RUSSIAN President Dmitry Medvedev declared that Russia would formally recognize the independence of South Ossetia and Abkhazia, Georgia’s two breakaway republics, on August 26. In a televised speech, he stressed that the decision was made in light of the “freely expressed will” of the people in the two regions and based on the UN Charter, the Helsinki Final Act of the 1975 Conference on Security and Cooperation in Europe, among other international instruments. The United States and other Western countries strongly opposed the move, which they believe will increase instability in the region. Medvedev, however, claimed that Russia does not fear a new cold war while calling on other countries to back the Russian policy. It was a hard choice for Russia to recognize the independence of South Ossetia and Abkhazia. The two pro-Russian regions have long been at odds with Georgia. They first declared independence in the early 1990s as the Soviet Union dissolved, sparking armed conflicts with Georgia. Russia mediated between the parties and sent peacekeeping forces to the region. While the legal status of South Ossetia and Abkhazia remained unresolved, their clashes with Georgia over independence became “frozen conflicts.”

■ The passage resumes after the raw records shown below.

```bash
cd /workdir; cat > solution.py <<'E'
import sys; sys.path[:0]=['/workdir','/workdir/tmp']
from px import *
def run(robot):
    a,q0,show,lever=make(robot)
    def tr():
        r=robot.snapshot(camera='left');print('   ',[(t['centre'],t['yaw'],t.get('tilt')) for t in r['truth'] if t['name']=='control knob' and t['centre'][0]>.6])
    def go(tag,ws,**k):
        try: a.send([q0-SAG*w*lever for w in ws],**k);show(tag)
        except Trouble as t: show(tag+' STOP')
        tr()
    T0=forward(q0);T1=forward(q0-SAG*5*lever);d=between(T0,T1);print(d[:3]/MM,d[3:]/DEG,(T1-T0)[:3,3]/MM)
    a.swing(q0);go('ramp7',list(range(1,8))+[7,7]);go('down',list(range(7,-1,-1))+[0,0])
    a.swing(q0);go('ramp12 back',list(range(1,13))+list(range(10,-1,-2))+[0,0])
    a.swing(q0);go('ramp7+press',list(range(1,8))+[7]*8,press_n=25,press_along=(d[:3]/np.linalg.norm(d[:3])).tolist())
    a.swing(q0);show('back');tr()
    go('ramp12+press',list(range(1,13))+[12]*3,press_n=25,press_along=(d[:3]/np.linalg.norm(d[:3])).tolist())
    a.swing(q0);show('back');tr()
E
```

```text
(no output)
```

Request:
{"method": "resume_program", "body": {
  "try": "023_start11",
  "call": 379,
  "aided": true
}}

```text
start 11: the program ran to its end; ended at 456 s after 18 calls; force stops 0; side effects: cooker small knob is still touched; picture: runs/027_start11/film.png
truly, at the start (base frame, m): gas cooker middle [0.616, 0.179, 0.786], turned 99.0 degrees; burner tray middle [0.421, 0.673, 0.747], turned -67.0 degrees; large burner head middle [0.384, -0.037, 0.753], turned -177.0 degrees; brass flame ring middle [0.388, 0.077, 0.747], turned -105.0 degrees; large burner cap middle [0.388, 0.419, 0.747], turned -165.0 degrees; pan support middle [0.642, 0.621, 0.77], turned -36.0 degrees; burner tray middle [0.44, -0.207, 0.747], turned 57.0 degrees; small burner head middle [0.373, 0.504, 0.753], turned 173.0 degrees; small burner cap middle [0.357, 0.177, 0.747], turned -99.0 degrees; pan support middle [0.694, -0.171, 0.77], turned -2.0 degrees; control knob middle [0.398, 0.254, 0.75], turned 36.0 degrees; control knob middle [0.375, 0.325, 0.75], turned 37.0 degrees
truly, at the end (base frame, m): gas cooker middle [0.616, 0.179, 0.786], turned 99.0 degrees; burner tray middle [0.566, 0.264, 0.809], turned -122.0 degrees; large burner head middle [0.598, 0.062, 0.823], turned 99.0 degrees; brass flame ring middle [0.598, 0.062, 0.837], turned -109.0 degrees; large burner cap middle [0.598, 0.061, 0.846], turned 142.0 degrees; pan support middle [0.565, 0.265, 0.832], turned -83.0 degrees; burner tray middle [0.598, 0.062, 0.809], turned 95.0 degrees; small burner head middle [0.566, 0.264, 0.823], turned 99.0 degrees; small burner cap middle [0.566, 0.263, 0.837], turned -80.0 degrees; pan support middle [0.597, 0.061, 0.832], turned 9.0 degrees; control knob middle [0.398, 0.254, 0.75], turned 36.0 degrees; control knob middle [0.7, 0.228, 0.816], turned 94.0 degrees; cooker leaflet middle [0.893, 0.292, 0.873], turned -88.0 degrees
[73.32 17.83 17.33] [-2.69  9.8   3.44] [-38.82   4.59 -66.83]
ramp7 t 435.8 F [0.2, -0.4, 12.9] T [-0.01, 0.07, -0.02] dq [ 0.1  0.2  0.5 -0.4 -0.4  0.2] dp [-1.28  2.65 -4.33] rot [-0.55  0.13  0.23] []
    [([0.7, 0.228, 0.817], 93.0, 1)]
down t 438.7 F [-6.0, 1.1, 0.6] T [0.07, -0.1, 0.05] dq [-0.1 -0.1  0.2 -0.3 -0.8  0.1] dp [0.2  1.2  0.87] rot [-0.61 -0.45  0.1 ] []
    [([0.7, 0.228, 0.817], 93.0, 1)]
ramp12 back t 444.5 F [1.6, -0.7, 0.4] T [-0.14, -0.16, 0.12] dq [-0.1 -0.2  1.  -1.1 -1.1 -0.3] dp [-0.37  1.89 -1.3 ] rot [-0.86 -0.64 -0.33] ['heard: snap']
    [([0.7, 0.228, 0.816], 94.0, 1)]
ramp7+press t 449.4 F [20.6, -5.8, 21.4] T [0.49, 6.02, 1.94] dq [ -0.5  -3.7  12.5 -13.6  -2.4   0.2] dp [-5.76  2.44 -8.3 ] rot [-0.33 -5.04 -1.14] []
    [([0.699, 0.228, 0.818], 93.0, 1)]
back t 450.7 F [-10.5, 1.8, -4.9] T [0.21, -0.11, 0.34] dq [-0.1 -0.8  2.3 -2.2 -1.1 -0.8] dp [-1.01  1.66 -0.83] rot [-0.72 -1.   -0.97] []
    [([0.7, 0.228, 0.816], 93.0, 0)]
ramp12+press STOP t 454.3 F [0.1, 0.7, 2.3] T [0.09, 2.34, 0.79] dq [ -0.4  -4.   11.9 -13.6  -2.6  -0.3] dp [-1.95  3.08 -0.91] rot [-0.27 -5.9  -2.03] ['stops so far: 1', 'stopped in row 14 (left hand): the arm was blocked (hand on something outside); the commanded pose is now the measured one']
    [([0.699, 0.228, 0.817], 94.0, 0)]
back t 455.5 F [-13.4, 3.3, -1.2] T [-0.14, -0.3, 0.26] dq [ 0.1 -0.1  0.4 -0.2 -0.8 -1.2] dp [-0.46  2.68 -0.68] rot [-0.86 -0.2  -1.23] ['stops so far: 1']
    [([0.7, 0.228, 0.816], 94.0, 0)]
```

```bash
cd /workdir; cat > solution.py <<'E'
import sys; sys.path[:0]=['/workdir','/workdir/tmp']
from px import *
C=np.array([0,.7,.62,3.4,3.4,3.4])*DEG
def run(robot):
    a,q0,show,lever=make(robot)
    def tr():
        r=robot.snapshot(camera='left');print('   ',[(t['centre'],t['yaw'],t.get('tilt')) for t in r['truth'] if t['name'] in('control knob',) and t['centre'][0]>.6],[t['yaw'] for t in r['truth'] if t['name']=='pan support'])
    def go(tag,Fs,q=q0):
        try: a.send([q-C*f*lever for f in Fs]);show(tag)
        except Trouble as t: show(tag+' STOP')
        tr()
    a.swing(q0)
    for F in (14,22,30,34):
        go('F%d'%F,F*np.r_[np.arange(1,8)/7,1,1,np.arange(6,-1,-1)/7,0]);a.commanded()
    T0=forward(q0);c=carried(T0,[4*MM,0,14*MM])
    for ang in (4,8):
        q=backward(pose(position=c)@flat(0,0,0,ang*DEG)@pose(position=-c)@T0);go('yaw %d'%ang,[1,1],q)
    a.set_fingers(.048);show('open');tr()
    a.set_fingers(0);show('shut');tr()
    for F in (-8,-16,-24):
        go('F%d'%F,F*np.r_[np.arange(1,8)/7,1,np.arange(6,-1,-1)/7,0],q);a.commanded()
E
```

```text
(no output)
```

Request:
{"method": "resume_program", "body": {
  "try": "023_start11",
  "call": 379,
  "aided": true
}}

The two regions have close ties with Russia, which provides them with economic and security guarantees. Most of the residents there hold Russian passports, while the ruble is widely used. Over the years, the two regions have been calling for independence and integration with the Russian Federation. Facing international pressure and separatist threats at home, however, Russia stayed silent. It was Georgia’s attack on South Ossetia in August that prompted it to finally recognize South Ossetia and Abkhazia as independent states. Russia made this decision for several reasons. The first is to strengthen the Putin-Medvedev regime. When the Russia-Georgia crisis broke out, Medvedev returned to Moscow from his holiday to chair an emergency meeting. He accused Georgia of aggression and vowed to protect the lives of Russian citizens and punish anyone who killed Russian nationals. Russian Prime Minister Vladimir Putin, who was in Beijing to watch the opening ceremony of the Summer Olympics, also said Russia would respond to Georgia’s aggression. Various Russian political parties reached an unprecedented consensus on recognizing the independence of South Ossetia and Abkhazia. Both the Federation Council and the State Duma voted unanimously in support of recognition on August 25. This unity is conducive to strengthening Russia’s leadership.
Second, Kosovo set an example for the two regions, when it declared independence in February with the support of major Western powers. At that time, Russia stood against Kosovo’s separation from Serbia. It warned the West of the potential consequences but to no avail. After the West recognized Kosovo’s independence, Russia found it difficult to explain to the people in South Ossetia and Abkhazia why they couldn’t gain freedom as well, Medvedev said. International relations should not have such double standards, he added. Third, Russia assumes that the United States, preoccupied with the presidential election, economic difficulties and the war in Iraq, may not be able to react effectively.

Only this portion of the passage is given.